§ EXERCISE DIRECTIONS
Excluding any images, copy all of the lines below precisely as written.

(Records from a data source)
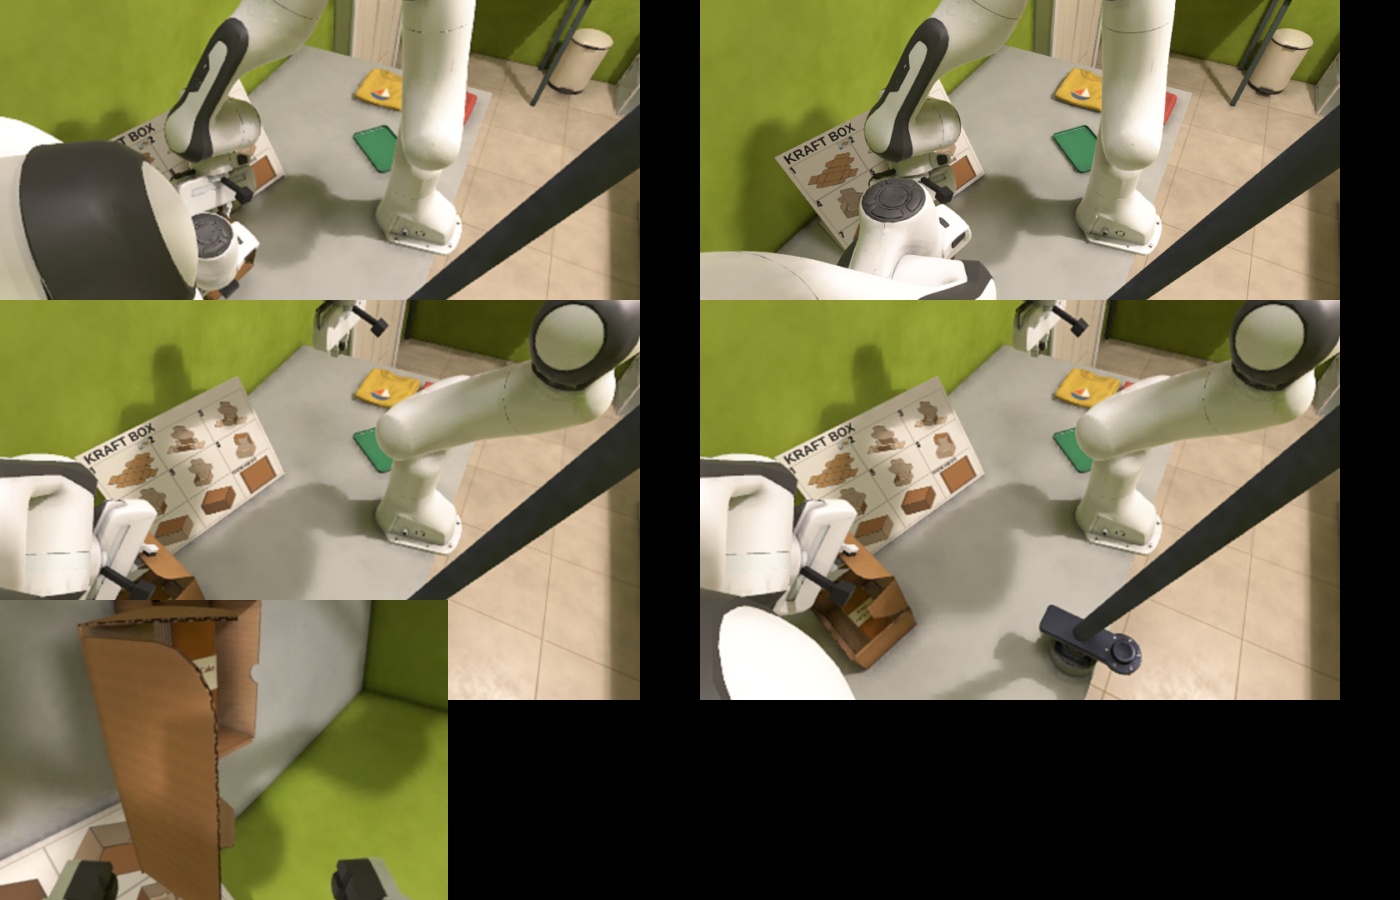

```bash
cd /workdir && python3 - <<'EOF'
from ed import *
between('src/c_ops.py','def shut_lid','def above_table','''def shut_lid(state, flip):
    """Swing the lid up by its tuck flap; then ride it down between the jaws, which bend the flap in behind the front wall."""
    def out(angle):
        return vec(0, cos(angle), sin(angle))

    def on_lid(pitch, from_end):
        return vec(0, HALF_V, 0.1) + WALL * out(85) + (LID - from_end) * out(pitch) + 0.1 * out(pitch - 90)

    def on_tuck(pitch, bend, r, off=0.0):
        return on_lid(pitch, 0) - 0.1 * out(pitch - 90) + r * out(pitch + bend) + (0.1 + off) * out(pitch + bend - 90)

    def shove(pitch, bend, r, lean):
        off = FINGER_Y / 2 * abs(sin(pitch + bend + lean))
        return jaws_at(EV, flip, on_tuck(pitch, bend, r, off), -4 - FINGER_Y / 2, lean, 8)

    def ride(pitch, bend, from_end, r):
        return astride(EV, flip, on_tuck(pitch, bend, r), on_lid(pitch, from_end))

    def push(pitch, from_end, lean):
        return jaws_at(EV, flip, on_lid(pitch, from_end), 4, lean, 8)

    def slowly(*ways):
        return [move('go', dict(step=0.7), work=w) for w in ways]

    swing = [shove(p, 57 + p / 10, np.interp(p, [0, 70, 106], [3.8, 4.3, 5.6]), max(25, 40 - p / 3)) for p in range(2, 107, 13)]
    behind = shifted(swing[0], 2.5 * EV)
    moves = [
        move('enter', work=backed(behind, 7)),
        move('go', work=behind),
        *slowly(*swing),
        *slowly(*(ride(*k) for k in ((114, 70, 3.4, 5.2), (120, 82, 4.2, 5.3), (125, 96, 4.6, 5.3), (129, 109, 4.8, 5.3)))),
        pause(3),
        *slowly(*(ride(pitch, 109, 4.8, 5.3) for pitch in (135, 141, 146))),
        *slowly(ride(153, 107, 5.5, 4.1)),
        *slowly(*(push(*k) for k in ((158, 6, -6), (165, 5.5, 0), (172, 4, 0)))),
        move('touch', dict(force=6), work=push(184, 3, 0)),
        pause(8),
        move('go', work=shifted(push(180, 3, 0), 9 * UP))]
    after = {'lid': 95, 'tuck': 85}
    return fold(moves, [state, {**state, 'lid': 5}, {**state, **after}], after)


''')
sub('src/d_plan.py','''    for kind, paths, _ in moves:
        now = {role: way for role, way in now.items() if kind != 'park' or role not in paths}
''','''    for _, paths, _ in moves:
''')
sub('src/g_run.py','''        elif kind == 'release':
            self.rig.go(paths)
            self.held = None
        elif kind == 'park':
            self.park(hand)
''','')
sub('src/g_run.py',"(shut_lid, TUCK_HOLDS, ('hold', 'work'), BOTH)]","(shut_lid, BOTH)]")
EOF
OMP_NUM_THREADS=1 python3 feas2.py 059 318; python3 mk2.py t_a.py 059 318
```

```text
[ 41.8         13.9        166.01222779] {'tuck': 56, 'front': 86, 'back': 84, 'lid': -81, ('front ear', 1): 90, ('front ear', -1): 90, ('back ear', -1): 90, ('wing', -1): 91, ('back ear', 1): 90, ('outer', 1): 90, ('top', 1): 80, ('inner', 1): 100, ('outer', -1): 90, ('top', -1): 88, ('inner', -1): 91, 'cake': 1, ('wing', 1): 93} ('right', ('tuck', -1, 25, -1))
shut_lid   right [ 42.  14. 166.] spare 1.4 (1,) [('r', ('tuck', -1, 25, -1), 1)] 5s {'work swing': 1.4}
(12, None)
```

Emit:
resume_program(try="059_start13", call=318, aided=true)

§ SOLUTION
```bash
cd /workdir && python3 - <<'EOF'
from ed import *
between('src/c_ops.py','def shut_lid','def above_table','''def shut_lid(state, flip):
    """Swing the lid up by its tuck flap; then ride it down between the jaws, which bend the flap in behind the front wall."""
    def out(angle):
        return vec(0, cos(angle), sin(angle))

    def on_lid(pitch, from_end):
        return vec(0, HALF_V, 0.1) + WALL * out(85) + (LID - from_end) * out(pitch) + 0.1 * out(pitch - 90)

    def on_tuck(pitch, bend, r, off=0.0):
        return on_lid(pitch, 0) - 0.1 * out(pitch - 90) + r * out(pitch + bend) + (0.1 + off) * out(pitch + bend - 90)

    def shove(pitch, bend, r, lean):
        off = FINGER_Y / 2 * abs(sin(pitch + bend + lean))
        return jaws_at(EV, flip, on_tuck(pitch, bend, r, off), -4 - FINGER_Y / 2, lean, 8)

    def ride(pitch, bend, from_end, r):
        return astride(EV, flip, on_tuck(pitch, bend, r), on_lid(pitch, from_end))

    def push(pitch, from_end, lean):
        return jaws_at(EV, flip, on_lid(pitch, from_end), 4, lean, 8)

    def slowly(*ways):
        return [move('go', dict(step=0.7), work=w) for w in ways]

    swing = [shove(p, 57 + p / 10, np.interp(p, [0, 70, 106], [3.8, 4.3, 5.6]), max(25, 40 - p / 3)) for p in range(2, 107, 13)]
    behind = shifted(swing[0], 2.5 * EV)
    moves = [
        move('enter', work=backed(behind, 7)),
        move('go', work=behind),
        *slowly(*swing),
        *slowly(*(ride(*k) for k in ((114, 70, 3.4, 5.2), (120, 82, 4.2, 5.3), (125, 96, 4.6, 5.3), (129, 109, 4.8, 5.3)))),
        pause(3),
        *slowly(*(ride(pitch, 109, 4.8, 5.3) for pitch in (135, 141, 146))),
        *slowly(ride(153, 107, 5.5, 4.1)),
        *slowly(*(push(*k) for k in ((158, 6, -6), (165, 5.5, 0), (172, 4, 0)))),
        move('touch', dict(force=6), work=push(184, 3, 0)),
        pause(8),
        move('go', work=shifted(push(180, 3, 0), 9 * UP))]
    after = {'lid': 95, 'tuck': 85}
    return fold(moves, [state, {**state, 'lid': 5}, {**state, **after}], after)


''')
sub('src/d_plan.py','''    for kind, paths, _ in moves:
        now = {role: way for role, way in now.items() if kind != 'park' or role not in paths}
''','''    for _, paths, _ in moves:
''')
sub('src/g_run.py','''        elif kind == 'release':
            self.rig.go(paths)
            self.held = None
        elif kind == 'park':
            self.park(hand)
''','')
sub('src/g_run.py',"(shut_lid, TUCK_HOLDS, ('hold', 'work'), BOTH)]","(shut_lid, BOTH)]")
EOF
OMP_NUM_THREADS=1 python3 feas2.py 059 318; python3 mk2.py t_a.py 059 318
```

```text
[ 41.8         13.9        166.01222779] {'tuck': 56, 'front': 86, 'back': 84, 'lid': -81, ('front ear', 1): 90, ('front ear', -1): 90, ('back ear', -1): 90, ('wing', -1): 91, ('back ear', 1): 90, ('outer', 1): 90, ('top', 1): 80, ('inner', 1): 100, ('outer', -1): 90, ('top', -1): 88, ('inner', -1): 91, 'cake': 1, ('wing', 1): 93} ('right', ('tuck', -1, 25, -1))
shut_lid   right [ 42.  14. 166.] spare 1.4 (1,) [('r', ('tuck', -1, 25, -1), 1)] 5s {'work swing': 1.4}
(12, None)
```

Emit:
resume_program(try="059_start13", call=318, aided=true)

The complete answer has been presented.